Она потянула за один из каштановых волосков, которые дорожкой росли у меня ниже пупка. Я порывисто вздохнул и накрыл ее руку своей.
– Почему бы и нет, – она приподняла одну темную бровь. – А теперь отвечай на вопрос.
– Что ж, ладно… – Я погладил руку, что гладила меня. – Мы – те, кто исправляет, чинит.
Я говорил очень тихо. Комната утопала в тенях, освещенная тлеющими в камине угольками да единственной догорающей свечой. Слышны были лишь наши голоса да легкий стук дождя по мансардному окну.
– Мы чиним то, что сломано, – продолжил я, постаравшись не повторять ее слово в слово – перефразировать то, что она поведала мне, поведала нам, своим студентам. – Или не позволяем сломаться тому, что вот-вот сломалось бы.
– И зачем мы это делаем? – Она попыталась пригладить волоски у меня на животе.
– Просто так. Почему бы и нет?
– И все-таки? – она лизнула ладонь и снова провела рукой по дорожке волос.

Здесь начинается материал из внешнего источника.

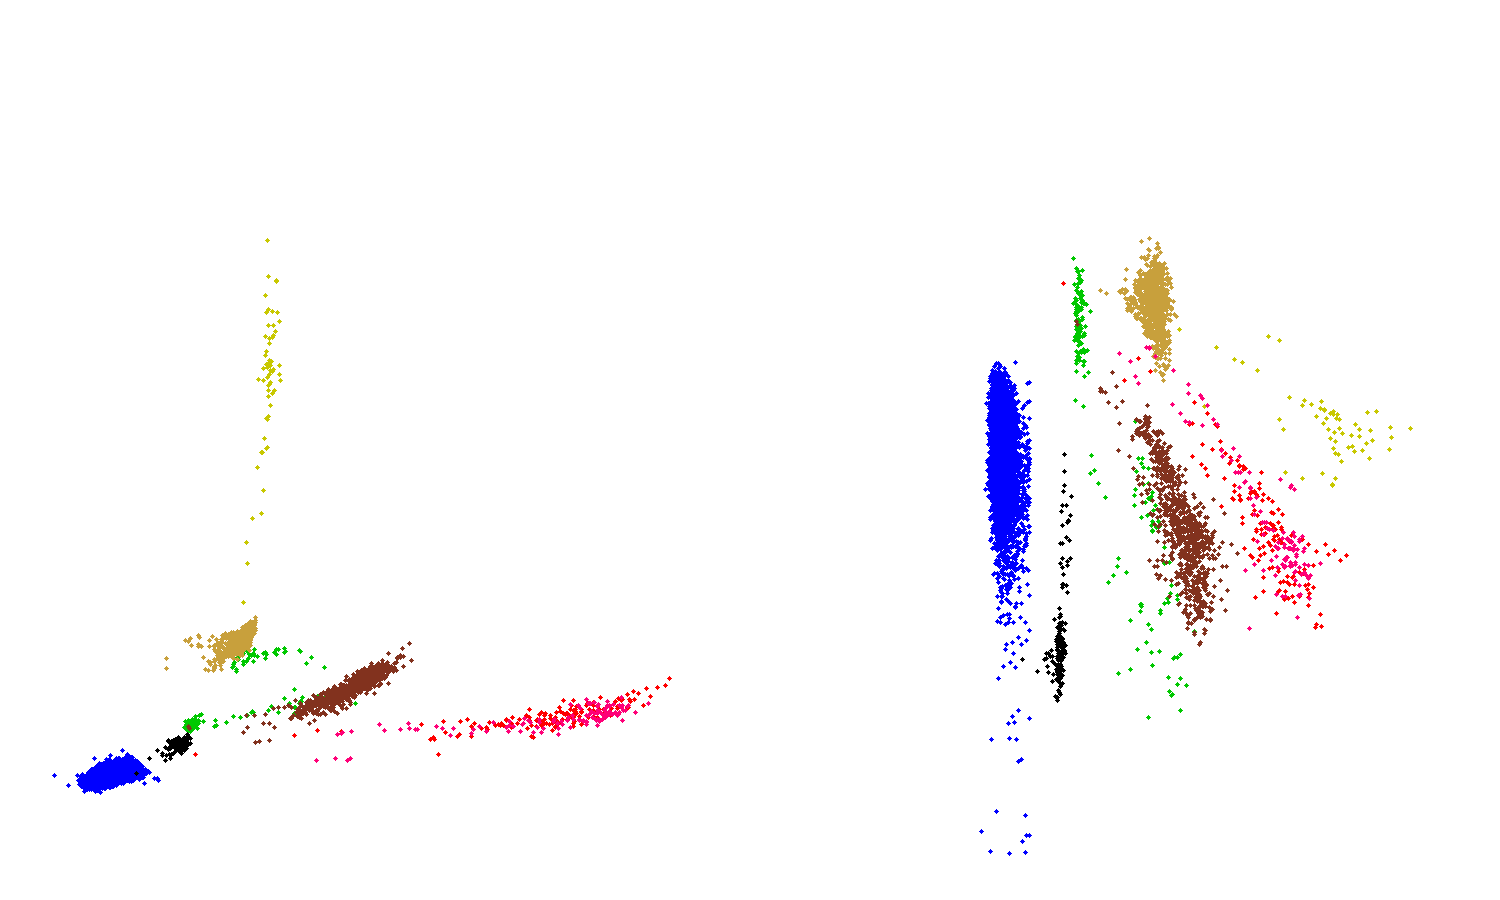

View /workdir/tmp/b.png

– Мы чувствуем, что так нужно, и действуем, руководствуясь этим чувством.
– А почему мы упорствуем? Ведь нас немного, а миров – бесконечное множество. – Она потеребила мой живот, словно играя со щенком, затем легонько шлепнула.
– Потому что есть вероятность, что существует бессчетное множество людей вроде нас, бессчетное множество «Надзоров» – просто мы еще не пересеклись.
– Хотя чем дальше мы распространяемся, не встретив никого похожего на нас, тем меньше шансов, что это когда-либо случится.
– Таков смысл бесконечности, – подытожил я.
– Неплохо, – бросила она, обводя пальцем мой пупок. – Но кое-что ты упустил. Следовало упомянуть, что лучше совершить нечто хорошее, чем выбрать бездействие, даже если дело кажется незначимым.
– Ведь мы сами решаем, что значимо, а что – нет.
– Надо же. Ты все-таки не спал на моих лекциях.
Она накрыла ладонью мои яйца и начала очень бережно их массировать, перекатывать одним мягким, непрерывным движением.
– Вы всегда безраздельно владели моим вниманием, мэм.
Здесь, в ее загородном доме, мы провели несколько приятных, пусть и слегка изматывающих часов. Я думал, что на сегодня мы закончили, но она, похоже, считала иначе; под ее пальцами я вновь ощутил импульс желания.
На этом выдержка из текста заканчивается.